Near Total Electronic Spin Separation as Caused by Nuclear Dynamics: Perturbing a Real-Valued Conical Intersection with Complex-Valued Spin-Orbit Coupling

TL;DR

This paper demonstrates that nuclear dynamics near conical intersections, when perturbed by spin-orbit coupling, can lead to highly efficient spin selectivity, opening new avenues for spintronic device design and requiring correction in semiclassical simulations.

Contribution

It reveals how complex spin-orbit coupling influences nuclear pathways at conical intersections, resulting in large spin polarization effects.

Findings

Small spin-orbit coupling causes large spin selectivity.

Berry force significantly affects pathway selection.

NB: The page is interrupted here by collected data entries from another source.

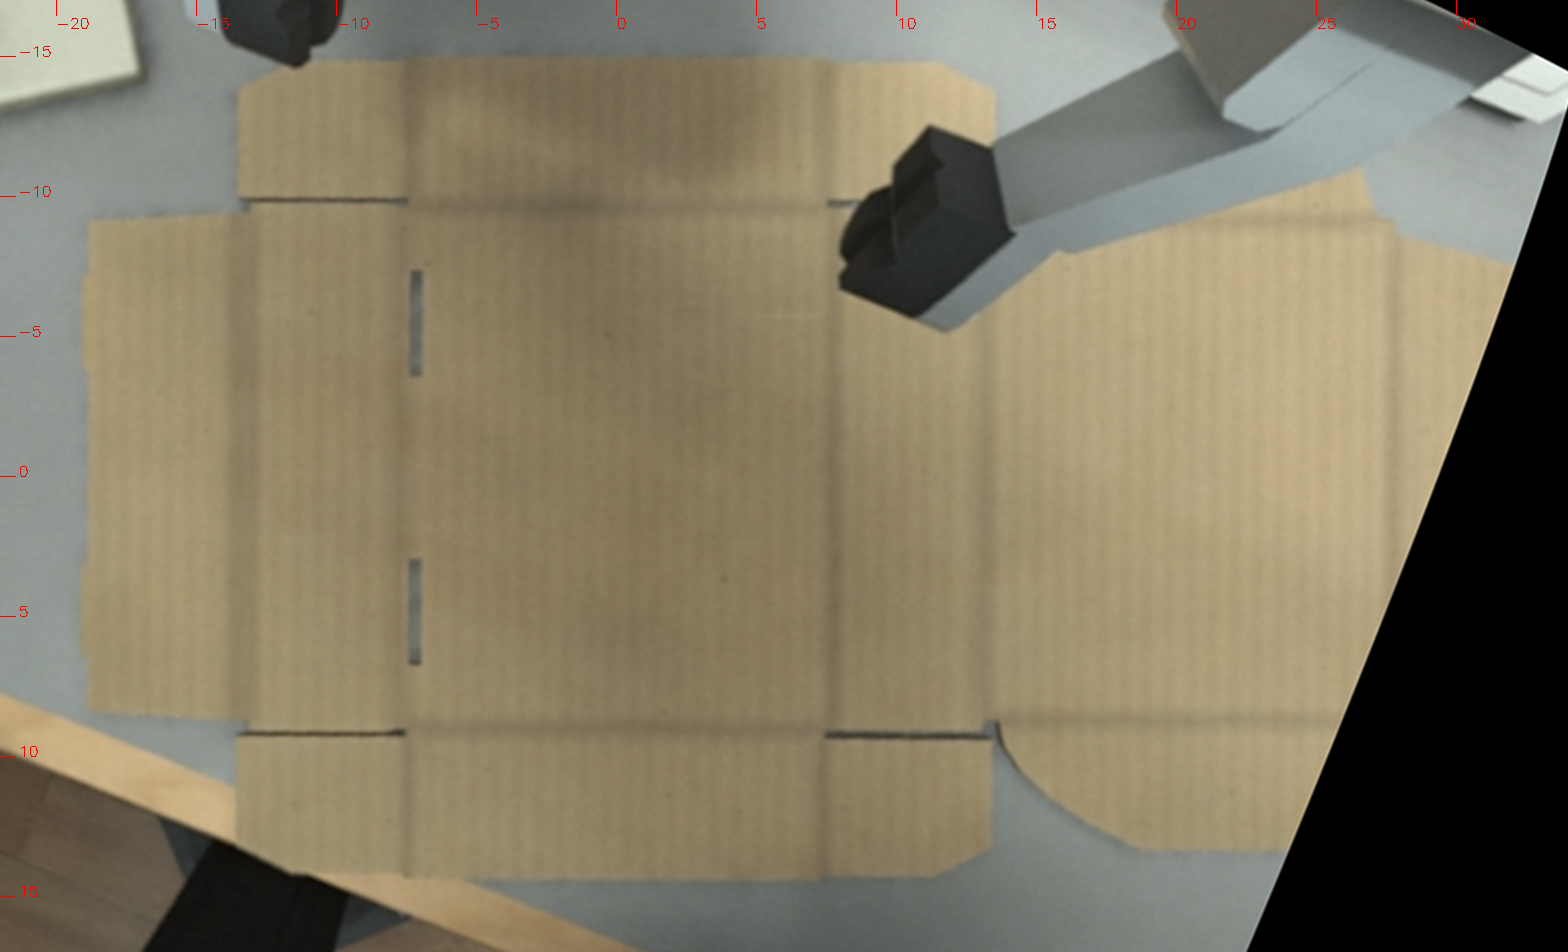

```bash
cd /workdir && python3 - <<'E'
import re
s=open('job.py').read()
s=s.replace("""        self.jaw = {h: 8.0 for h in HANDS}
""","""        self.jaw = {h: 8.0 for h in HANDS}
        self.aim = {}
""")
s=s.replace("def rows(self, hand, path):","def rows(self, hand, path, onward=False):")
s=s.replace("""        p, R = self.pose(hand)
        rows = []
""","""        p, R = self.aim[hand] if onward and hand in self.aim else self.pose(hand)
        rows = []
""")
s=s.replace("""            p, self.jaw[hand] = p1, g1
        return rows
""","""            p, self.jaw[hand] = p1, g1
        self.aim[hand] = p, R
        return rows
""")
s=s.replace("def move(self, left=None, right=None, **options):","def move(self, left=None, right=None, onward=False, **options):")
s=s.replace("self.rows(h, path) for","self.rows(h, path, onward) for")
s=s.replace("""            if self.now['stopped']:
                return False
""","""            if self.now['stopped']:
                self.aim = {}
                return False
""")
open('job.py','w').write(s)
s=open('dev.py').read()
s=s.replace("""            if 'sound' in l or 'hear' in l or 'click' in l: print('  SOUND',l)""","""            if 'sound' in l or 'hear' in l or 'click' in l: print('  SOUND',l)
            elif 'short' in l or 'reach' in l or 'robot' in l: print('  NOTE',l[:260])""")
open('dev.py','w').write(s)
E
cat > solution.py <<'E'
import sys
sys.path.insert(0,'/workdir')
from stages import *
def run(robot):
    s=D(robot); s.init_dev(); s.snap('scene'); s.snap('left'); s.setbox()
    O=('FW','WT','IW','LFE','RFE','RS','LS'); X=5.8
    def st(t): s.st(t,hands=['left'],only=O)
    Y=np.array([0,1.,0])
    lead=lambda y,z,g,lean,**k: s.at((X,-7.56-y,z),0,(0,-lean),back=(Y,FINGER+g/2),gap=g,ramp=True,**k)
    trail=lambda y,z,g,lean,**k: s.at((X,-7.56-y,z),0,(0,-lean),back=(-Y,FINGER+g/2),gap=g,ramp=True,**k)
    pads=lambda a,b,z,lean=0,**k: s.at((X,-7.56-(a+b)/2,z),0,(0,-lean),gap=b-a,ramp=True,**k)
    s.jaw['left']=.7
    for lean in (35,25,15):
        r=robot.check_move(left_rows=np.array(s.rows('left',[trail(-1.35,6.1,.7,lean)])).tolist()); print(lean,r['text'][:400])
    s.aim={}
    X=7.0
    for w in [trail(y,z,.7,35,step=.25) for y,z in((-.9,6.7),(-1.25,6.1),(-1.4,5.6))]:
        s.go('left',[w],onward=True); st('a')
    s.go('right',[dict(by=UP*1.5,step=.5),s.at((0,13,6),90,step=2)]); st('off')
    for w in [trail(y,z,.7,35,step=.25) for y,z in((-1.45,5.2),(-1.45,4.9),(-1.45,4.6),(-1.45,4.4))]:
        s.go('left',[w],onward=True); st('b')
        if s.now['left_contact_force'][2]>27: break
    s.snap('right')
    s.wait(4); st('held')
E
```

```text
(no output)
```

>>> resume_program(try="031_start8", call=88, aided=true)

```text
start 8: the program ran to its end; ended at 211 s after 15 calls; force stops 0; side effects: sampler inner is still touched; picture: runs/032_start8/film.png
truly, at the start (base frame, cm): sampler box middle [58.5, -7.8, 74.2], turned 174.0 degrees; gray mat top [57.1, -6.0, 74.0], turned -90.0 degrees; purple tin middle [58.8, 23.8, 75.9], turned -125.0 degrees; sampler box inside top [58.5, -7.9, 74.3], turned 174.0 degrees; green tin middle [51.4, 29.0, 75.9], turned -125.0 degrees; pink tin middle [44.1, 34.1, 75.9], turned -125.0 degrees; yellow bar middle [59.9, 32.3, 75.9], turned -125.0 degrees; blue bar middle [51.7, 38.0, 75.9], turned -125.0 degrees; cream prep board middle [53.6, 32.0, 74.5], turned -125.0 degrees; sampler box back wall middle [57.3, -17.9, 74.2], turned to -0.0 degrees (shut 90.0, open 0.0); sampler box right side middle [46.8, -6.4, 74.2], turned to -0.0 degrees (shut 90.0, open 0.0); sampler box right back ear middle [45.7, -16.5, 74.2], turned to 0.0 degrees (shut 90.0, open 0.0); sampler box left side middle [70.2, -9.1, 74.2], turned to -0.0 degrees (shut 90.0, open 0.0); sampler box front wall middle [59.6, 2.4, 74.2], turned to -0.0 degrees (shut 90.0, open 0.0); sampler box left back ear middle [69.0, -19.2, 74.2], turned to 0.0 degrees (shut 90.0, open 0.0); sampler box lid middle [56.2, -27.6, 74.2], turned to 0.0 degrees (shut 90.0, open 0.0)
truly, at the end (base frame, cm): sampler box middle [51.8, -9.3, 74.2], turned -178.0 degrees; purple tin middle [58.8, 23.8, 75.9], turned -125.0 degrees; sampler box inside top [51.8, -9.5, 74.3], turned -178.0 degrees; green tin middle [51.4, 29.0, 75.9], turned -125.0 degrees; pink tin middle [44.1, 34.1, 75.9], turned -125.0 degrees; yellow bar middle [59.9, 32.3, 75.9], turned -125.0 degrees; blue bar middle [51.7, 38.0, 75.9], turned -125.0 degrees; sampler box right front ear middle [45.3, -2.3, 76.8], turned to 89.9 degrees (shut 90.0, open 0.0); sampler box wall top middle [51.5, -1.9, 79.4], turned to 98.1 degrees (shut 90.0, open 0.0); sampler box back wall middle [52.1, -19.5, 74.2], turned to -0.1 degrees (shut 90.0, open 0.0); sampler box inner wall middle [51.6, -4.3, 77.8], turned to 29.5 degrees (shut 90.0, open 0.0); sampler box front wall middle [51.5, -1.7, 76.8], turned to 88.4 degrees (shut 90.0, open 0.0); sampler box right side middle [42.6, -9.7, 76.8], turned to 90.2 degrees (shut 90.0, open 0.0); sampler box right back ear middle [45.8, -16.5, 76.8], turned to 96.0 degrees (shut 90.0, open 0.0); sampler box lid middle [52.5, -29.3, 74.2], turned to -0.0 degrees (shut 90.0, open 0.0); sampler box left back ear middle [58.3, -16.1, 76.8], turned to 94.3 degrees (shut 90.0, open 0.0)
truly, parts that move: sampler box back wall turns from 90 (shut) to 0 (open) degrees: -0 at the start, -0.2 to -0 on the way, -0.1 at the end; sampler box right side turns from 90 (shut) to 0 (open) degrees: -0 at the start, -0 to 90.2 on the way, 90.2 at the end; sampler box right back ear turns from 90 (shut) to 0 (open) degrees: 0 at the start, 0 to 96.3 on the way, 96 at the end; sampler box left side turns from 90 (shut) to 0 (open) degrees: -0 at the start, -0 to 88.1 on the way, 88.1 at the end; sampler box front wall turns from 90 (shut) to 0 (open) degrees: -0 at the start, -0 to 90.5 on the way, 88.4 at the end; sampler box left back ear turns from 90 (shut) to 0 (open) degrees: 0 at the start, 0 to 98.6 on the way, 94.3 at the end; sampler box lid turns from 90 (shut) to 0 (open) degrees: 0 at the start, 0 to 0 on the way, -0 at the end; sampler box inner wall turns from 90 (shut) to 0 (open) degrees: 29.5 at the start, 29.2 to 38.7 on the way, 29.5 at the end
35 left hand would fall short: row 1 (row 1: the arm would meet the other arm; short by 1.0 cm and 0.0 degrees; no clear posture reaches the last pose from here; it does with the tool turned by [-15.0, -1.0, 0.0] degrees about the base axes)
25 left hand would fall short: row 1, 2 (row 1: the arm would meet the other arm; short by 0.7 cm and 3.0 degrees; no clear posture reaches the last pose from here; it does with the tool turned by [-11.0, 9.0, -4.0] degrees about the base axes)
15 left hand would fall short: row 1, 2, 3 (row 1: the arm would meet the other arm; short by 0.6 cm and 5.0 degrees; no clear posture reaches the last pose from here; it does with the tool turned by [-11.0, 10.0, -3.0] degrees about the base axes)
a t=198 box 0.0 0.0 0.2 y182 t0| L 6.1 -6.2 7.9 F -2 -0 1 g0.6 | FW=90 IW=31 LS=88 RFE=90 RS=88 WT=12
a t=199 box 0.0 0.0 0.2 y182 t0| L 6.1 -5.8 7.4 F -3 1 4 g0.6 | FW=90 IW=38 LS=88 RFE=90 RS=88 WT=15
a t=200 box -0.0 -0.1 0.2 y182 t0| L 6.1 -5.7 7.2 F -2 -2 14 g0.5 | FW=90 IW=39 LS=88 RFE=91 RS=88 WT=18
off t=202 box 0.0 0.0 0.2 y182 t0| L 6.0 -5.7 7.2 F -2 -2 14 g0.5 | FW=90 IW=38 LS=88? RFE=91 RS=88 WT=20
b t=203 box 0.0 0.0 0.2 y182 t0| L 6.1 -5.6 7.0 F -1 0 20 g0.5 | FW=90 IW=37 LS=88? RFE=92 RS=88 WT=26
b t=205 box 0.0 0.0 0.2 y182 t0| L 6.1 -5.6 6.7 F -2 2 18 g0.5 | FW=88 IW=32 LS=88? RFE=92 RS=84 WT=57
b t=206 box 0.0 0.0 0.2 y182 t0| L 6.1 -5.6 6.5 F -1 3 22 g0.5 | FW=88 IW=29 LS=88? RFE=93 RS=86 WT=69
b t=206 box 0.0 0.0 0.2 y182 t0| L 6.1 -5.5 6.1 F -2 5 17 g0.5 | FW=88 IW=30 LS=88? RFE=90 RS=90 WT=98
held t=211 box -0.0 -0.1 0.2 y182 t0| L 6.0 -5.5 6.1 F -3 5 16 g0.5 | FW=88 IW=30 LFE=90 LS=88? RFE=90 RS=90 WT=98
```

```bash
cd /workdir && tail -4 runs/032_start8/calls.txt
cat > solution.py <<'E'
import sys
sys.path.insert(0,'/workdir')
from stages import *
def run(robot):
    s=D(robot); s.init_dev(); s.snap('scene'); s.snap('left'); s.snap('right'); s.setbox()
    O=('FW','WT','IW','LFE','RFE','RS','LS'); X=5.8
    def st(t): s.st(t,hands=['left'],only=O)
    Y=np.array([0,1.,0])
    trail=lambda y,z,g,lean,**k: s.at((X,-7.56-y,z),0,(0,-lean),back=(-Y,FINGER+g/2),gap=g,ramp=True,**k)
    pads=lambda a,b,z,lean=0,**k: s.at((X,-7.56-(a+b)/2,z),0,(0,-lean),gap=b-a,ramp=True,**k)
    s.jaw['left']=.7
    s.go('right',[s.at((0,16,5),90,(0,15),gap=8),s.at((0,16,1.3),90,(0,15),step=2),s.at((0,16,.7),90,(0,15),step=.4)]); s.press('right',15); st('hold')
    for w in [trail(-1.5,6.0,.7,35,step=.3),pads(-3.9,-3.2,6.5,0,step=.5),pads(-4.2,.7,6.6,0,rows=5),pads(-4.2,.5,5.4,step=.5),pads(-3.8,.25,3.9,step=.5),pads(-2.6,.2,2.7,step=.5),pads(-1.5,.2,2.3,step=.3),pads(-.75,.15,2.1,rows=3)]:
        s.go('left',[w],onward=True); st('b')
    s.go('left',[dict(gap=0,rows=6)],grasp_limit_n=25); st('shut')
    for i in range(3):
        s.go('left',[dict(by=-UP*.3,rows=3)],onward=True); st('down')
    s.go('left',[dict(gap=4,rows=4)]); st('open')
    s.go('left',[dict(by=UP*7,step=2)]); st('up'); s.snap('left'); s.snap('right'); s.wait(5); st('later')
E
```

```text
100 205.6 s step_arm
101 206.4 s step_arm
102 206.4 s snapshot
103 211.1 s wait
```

Implications for designing spintronic devices and correcting semiclassical models.

Abstract

We investigate the nuclear dynamics near a real-valued conical intersection that is perturbed by a complex-valued spin-orbit coupling. For a model Hamiltonian with two outgoing channels, we find that even a small spin-orbit coupling can dramatically affect the pathway selection on account of Berry force, leading to extremely large spin selectivity (sometime as large as 100%). Thus, this Letter opens the door for organic chemists to start designing spintronic devices that use nuclear motion and conical intersections (combined with standard spin-orbit coupling) in order to achieve spin selection. Vice versa, for physical chemists, this Letter also emphasizes that future semiclassical simulations of intersystem crossing (which have heretofore ignored Berry force) should be corrected to account for the spin polarization that inevitably arises when dynamics pass near conical intersections.